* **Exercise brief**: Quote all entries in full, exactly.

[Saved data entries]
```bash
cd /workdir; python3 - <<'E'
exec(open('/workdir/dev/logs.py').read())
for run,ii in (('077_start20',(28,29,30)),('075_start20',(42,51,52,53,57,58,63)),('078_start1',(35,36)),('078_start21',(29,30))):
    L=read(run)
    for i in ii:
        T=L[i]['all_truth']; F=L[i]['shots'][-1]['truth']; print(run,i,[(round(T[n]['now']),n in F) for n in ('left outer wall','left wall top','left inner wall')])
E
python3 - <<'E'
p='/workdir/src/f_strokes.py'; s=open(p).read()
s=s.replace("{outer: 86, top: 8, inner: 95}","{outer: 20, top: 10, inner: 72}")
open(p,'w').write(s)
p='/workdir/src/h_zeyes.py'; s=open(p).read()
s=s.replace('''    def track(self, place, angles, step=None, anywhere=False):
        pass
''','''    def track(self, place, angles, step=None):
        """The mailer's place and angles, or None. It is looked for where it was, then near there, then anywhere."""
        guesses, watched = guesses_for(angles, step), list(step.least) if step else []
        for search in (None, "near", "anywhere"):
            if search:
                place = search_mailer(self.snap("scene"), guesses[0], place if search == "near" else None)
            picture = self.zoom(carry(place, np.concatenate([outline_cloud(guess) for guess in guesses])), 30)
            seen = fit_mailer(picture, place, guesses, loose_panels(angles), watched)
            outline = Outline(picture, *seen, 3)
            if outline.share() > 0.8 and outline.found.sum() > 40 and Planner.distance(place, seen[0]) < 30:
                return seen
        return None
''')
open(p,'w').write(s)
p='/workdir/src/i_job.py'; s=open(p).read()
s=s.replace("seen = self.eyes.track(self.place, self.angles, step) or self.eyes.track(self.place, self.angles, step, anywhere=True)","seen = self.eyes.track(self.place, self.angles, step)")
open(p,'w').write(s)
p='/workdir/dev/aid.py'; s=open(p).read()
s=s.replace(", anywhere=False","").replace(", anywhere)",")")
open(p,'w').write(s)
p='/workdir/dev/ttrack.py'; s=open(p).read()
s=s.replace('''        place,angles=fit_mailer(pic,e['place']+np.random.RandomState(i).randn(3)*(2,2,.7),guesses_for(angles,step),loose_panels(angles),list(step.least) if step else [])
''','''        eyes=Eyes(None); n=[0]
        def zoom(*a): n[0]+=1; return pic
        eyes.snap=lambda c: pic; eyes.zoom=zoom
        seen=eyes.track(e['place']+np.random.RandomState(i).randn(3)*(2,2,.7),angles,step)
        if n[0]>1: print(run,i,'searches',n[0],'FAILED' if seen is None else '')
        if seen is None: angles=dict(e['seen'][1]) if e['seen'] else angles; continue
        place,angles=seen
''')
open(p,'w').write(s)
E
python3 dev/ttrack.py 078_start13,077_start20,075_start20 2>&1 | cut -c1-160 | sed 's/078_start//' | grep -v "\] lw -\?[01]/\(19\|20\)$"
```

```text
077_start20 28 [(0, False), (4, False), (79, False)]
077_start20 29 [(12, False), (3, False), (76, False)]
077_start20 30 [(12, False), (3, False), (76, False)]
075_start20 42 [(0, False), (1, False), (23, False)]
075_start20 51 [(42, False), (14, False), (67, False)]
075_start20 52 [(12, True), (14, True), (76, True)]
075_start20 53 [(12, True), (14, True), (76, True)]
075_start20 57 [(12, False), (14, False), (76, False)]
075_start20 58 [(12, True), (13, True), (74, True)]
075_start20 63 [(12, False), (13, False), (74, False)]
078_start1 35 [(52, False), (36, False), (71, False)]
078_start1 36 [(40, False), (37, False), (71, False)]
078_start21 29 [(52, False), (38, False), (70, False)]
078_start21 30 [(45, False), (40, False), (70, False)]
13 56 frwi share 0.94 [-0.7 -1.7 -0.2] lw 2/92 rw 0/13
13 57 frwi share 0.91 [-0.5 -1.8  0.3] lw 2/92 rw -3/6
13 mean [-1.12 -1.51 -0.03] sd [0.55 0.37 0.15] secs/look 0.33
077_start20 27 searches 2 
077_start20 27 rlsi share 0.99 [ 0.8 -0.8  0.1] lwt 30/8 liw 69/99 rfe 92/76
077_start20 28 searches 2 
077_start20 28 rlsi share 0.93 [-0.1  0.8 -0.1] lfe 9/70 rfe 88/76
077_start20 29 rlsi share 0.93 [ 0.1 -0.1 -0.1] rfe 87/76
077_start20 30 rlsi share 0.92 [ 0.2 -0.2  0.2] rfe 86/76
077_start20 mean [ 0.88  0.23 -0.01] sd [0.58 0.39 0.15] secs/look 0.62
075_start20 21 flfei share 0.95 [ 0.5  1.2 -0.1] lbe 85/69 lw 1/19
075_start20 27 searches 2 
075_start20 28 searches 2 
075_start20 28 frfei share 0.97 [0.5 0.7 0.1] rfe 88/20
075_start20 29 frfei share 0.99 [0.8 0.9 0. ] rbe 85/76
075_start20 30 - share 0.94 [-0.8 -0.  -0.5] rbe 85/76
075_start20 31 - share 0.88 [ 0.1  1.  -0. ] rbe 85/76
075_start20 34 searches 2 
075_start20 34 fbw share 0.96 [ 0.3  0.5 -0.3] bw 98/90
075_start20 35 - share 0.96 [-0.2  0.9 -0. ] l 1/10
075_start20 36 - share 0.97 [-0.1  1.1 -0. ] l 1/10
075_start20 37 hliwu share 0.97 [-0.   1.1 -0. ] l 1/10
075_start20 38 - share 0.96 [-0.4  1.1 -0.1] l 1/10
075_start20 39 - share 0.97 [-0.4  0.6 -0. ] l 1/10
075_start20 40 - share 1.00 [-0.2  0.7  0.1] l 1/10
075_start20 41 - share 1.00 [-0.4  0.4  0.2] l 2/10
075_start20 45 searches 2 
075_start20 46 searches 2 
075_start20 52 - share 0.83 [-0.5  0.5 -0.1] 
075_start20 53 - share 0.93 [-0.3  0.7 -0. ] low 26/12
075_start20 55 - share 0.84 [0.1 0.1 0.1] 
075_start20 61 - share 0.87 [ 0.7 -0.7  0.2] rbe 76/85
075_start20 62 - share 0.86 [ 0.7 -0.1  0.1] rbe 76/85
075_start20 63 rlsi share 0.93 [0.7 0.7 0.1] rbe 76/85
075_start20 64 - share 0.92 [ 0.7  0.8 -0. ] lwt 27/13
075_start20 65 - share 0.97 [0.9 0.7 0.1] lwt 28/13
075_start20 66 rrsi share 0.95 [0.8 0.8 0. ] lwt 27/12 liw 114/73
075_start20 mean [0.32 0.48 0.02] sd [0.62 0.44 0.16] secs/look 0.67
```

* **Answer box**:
```bash
cd /workdir; python3 - <<'E'
exec(open('/workdir/dev/logs.py').read())
for run,ii in (('077_start20',(28,29,30)),('075_start20',(42,51,52,53,57,58,63)),('078_start1',(35,36)),('078_start21',(29,30))):
    L=read(run)
    for i in ii:
        T=L[i]['all_truth']; F=L[i]['shots'][-1]['truth']; print(run,i,[(round(T[n]['now']),n in F) for n in ('left outer wall','left wall top','left inner wall')])
E
python3 - <<'E'
p='/workdir/src/f_strokes.py'; s=open(p).read()
s=s.replace("{outer: 86, top: 8, inner: 95}","{outer: 20, top: 10, inner: 72}")
open(p,'w').write(s)
p='/workdir/src/h_zeyes.py'; s=open(p).read()
s=s.replace('''    def track(self, place, angles, step=None, anywhere=False):
        pass
''','''    def track(self, place, angles, step=None):
        """The mailer's place and angles, or None. It is looked for where it was, then near there, then anywhere."""
        guesses, watched = guesses_for(angles, step), list(step.least) if step else []
        for search in (None, "near", "anywhere"):
            if search:
                place = search_mailer(self.snap("scene"), guesses[0], place if search == "near" else None)
            picture = self.zoom(carry(place, np.concatenate([outline_cloud(guess) for guess in guesses])), 30)
            seen = fit_mailer(picture, place, guesses, loose_panels(angles), watched)
            outline = Outline(picture, *seen, 3)
            if outline.share() > 0.8 and outline.found.sum() > 40 and Planner.distance(place, seen[0]) < 30:
                return seen
        return None
''')
open(p,'w').write(s)
p='/workdir/src/i_job.py'; s=open(p).read()
s=s.replace("seen = self.eyes.track(self.place, self.angles, step) or self.eyes.track(self.place, self.angles, step, anywhere=True)","seen = self.eyes.track(self.place, self.angles, step)")
open(p,'w').write(s)
p='/workdir/dev/aid.py'; s=open(p).read()
s=s.replace(", anywhere=False","").replace(", anywhere)",")")
open(p,'w').write(s)
p='/workdir/dev/ttrack.py'; s=open(p).read()
s=s.replace('''        place,angles=fit_mailer(pic,e['place']+np.random.RandomState(i).randn(3)*(2,2,.7),guesses_for(angles,step),loose_panels(angles),list(step.least) if step else [])
''','''        eyes=Eyes(None); n=[0]
        def zoom(*a): n[0]+=1; return pic
        eyes.snap=lambda c: pic; eyes.zoom=zoom
        seen=eyes.track(e['place']+np.random.RandomState(i).randn(3)*(2,2,.7),angles,step)
        if n[0]>1: print(run,i,'searches',n[0],'FAILED' if seen is None else '')
        if seen is None: angles=dict(e['seen'][1]) if e['seen'] else angles; continue
        place,angles=seen
''')
open(p,'w').write(s)
E
python3 dev/ttrack.py 078_start13,077_start20,075_start20 2>&1 | cut -c1-160 | sed 's/078_start//' | grep -v "\] lw -\?[01]/\(19\|20\)$"
```

```text
077_start20 28 [(0, False), (4, False), (79, False)]
077_start20 29 [(12, False), (3, False), (76, False)]
077_start20 30 [(12, False), (3, False), (76, False)]
075_start20 42 [(0, False), (1, False), (23, False)]
075_start20 51 [(42, False), (14, False), (67, False)]
075_start20 52 [(12, True), (14, True), (76, True)]
075_start20 53 [(12, True), (14, True), (76, True)]
075_start20 57 [(12, False), (14, False), (76, False)]
075_start20 58 [(12, True), (13, True), (74, True)]
075_start20 63 [(12, False), (13, False), (74, False)]
078_start1 35 [(52, False), (36, False), (71, False)]
078_start1 36 [(40, False), (37, False), (71, False)]
078_start21 29 [(52, False), (38, False), (70, False)]
078_start21 30 [(45, False), (40, False), (70, False)]
13 56 frwi share 0.94 [-0.7 -1.7 -0.2] lw 2/92 rw 0/13
13 57 frwi share 0.91 [-0.5 -1.8  0.3] lw 2/92 rw -3/6
13 mean [-1.12 -1.51 -0.03] sd [0.55 0.37 0.15] secs/look 0.33
077_start20 27 searches 2 
077_start20 27 rlsi share 0.99 [ 0.8 -0.8  0.1] lwt 30/8 liw 69/99 rfe 92/76
077_start20 28 searches 2 
077_start20 28 rlsi share 0.93 [-0.1  0.8 -0.1] lfe 9/70 rfe 88/76
077_start20 29 rlsi share 0.93 [ 0.1 -0.1 -0.1] rfe 87/76
077_start20 30 rlsi share 0.92 [ 0.2 -0.2  0.2] rfe 86/76
077_start20 mean [ 0.88  0.23 -0.01] sd [0.58 0.39 0.15] secs/look 0.62
075_start20 21 flfei share 0.95 [ 0.5  1.2 -0.1] lbe 85/69 lw 1/19
075_start20 27 searches 2 
075_start20 28 searches 2 
075_start20 28 frfei share 0.97 [0.5 0.7 0.1] rfe 88/20
075_start20 29 frfei share 0.99 [0.8 0.9 0. ] rbe 85/76
075_start20 30 - share 0.94 [-0.8 -0.  -0.5] rbe 85/76
075_start20 31 - share 0.88 [ 0.1  1.  -0. ] rbe 85/76
075_start20 34 searches 2 
075_start20 34 fbw share 0.96 [ 0.3  0.5 -0.3] bw 98/90
075_start20 35 - share 0.96 [-0.2  0.9 -0. ] l 1/10
075_start20 36 - share 0.97 [-0.1  1.1 -0. ] l 1/10
075_start20 37 hliwu share 0.97 [-0.   1.1 -0. ] l 1/10
075_start20 38 - share 0.96 [-0.4  1.1 -0.1] l 1/10
075_start20 39 - share 0.97 [-0.4  0.6 -0. ] l 1/10
075_start20 40 - share 1.00 [-0.2  0.7  0.1] l 1/10
075_start20 41 - share 1.00 [-0.4  0.4  0.2] l 2/10
075_start20 45 searches 2 
075_start20 46 searches 2 
075_start20 52 - share 0.83 [-0.5  0.5 -0.1] 
075_start20 53 - share 0.93 [-0.3  0.7 -0. ] low 26/12
075_start20 55 - share 0.84 [0.1 0.1 0.1] 
075_start20 61 - share 0.87 [ 0.7 -0.7  0.2] rbe 76/85
075_start20 62 - share 0.86 [ 0.7 -0.1  0.1] rbe 76/85
075_start20 63 rlsi share 0.93 [0.7 0.7 0.1] rbe 76/85
075_start20 64 - share 0.92 [ 0.7  0.8 -0. ] lwt 27/13
075_start20 65 - share 0.97 [0.9 0.7 0.1] lwt 28/13
075_start20 66 rrsi share 0.95 [0.8 0.8 0. ] lwt 27/12 liw 114/73
075_start20 mean [0.32 0.48 0.02] sd [0.62 0.44 0.16] secs/look 0.67
```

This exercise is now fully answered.